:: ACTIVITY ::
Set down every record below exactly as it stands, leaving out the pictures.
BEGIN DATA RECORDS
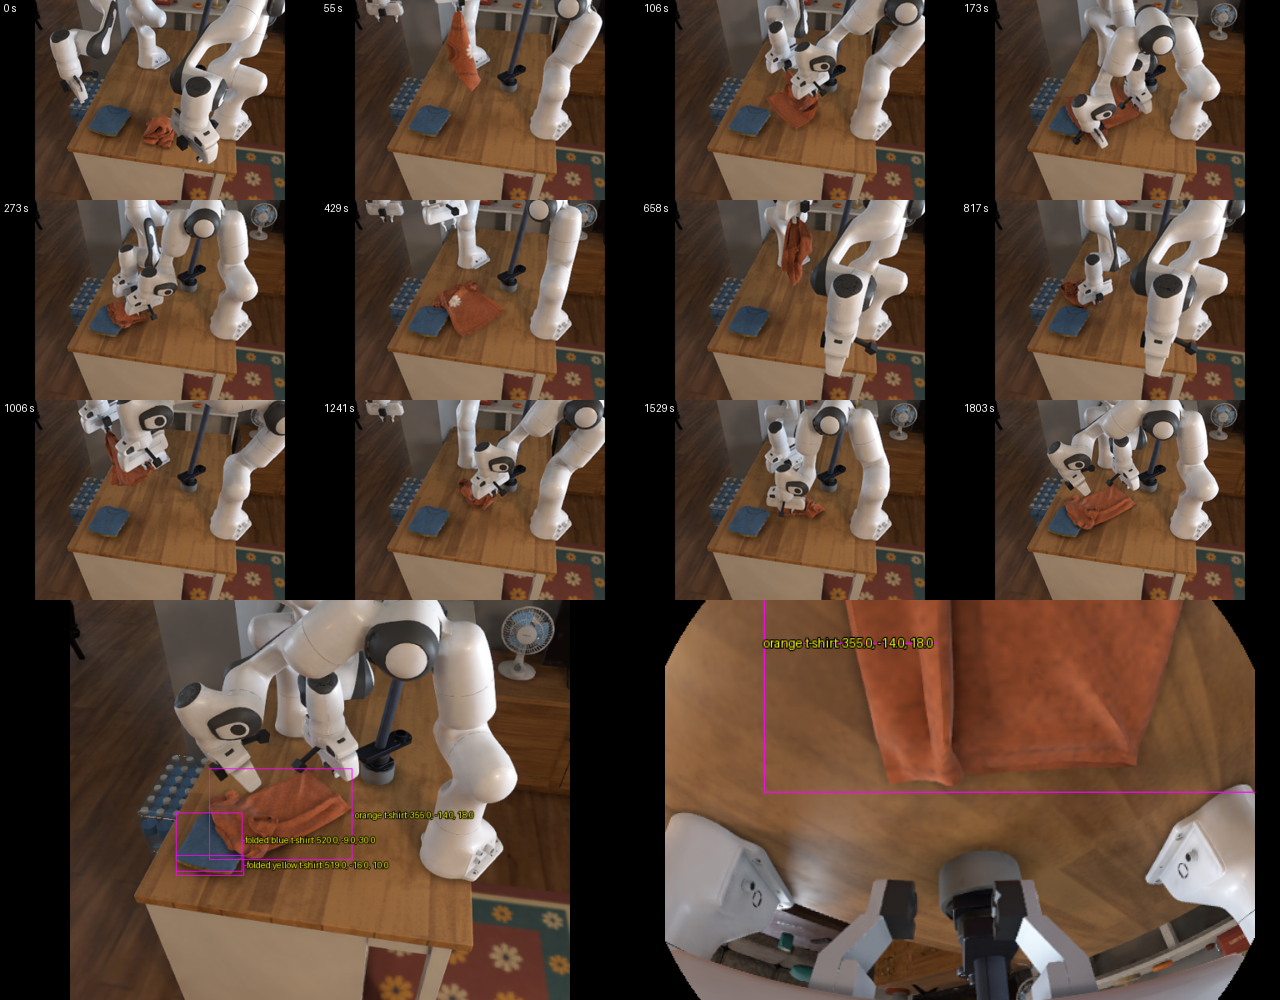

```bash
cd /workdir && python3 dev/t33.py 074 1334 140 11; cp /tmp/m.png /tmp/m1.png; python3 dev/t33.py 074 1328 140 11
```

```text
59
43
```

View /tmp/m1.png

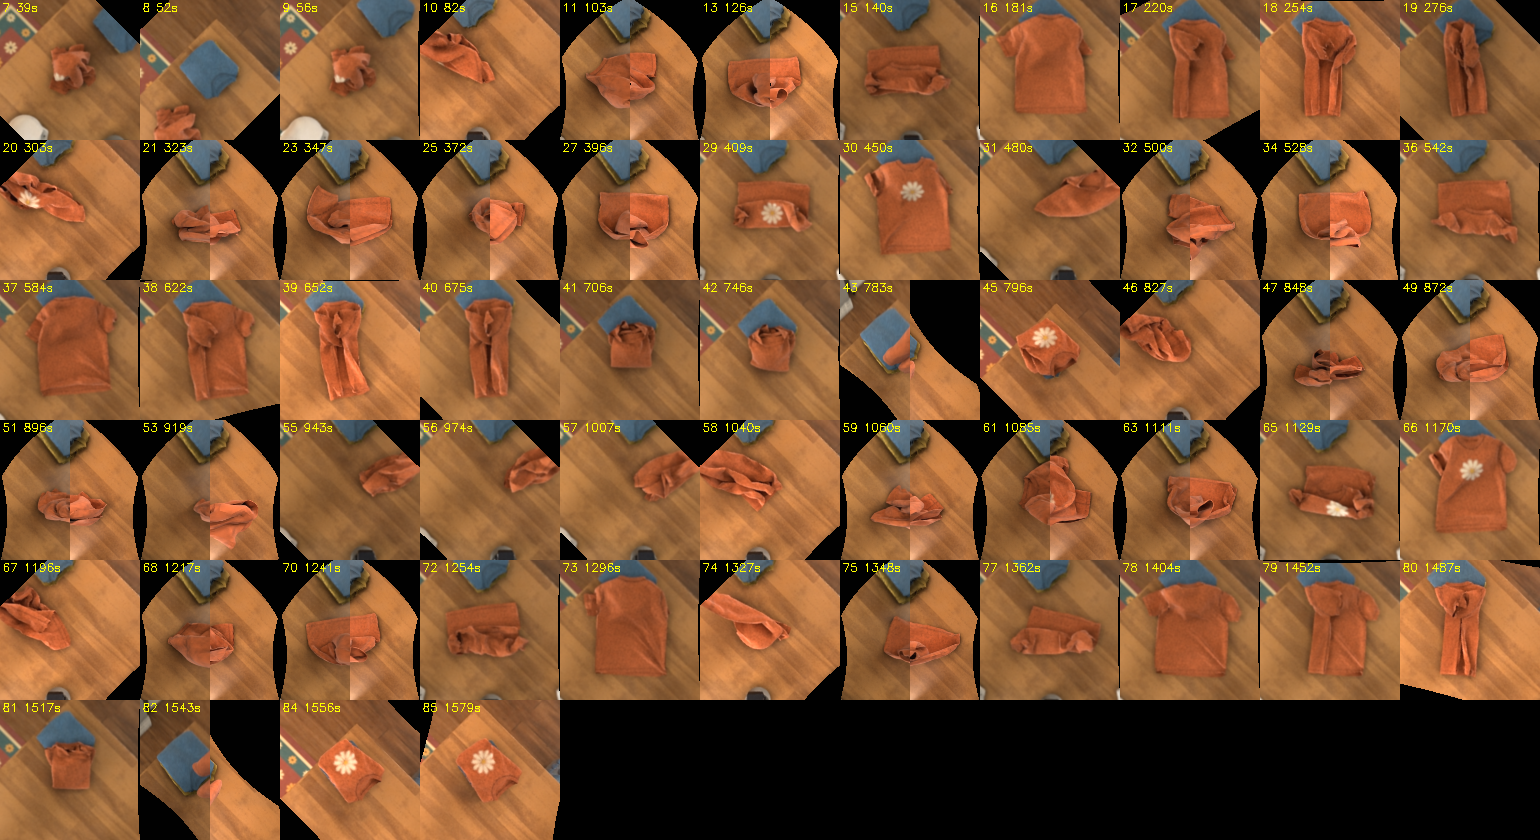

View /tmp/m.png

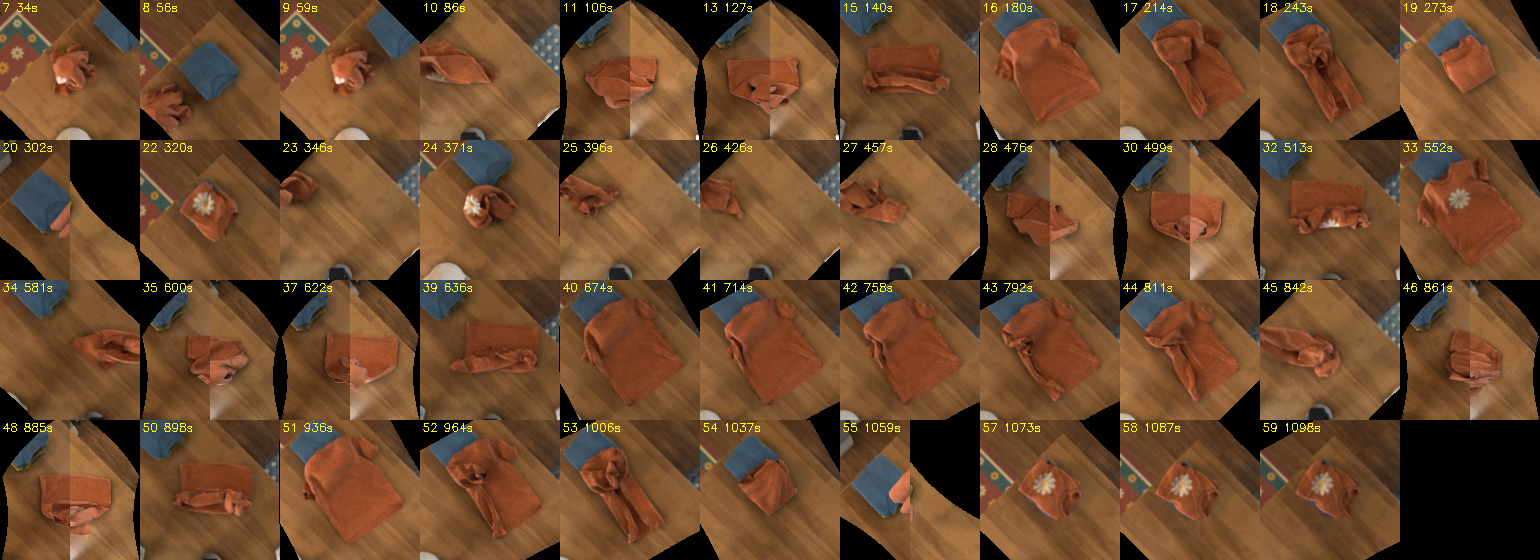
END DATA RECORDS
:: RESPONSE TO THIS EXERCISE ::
```bash
cd /workdir && python3 dev/t33.py 074 1334 140 11; cp /tmp/m.png /tmp/m1.png; python3 dev/t33.py 074 1328 140 11
```

```text
59
43
```

View /tmp/m1.png


View /tmp/m.png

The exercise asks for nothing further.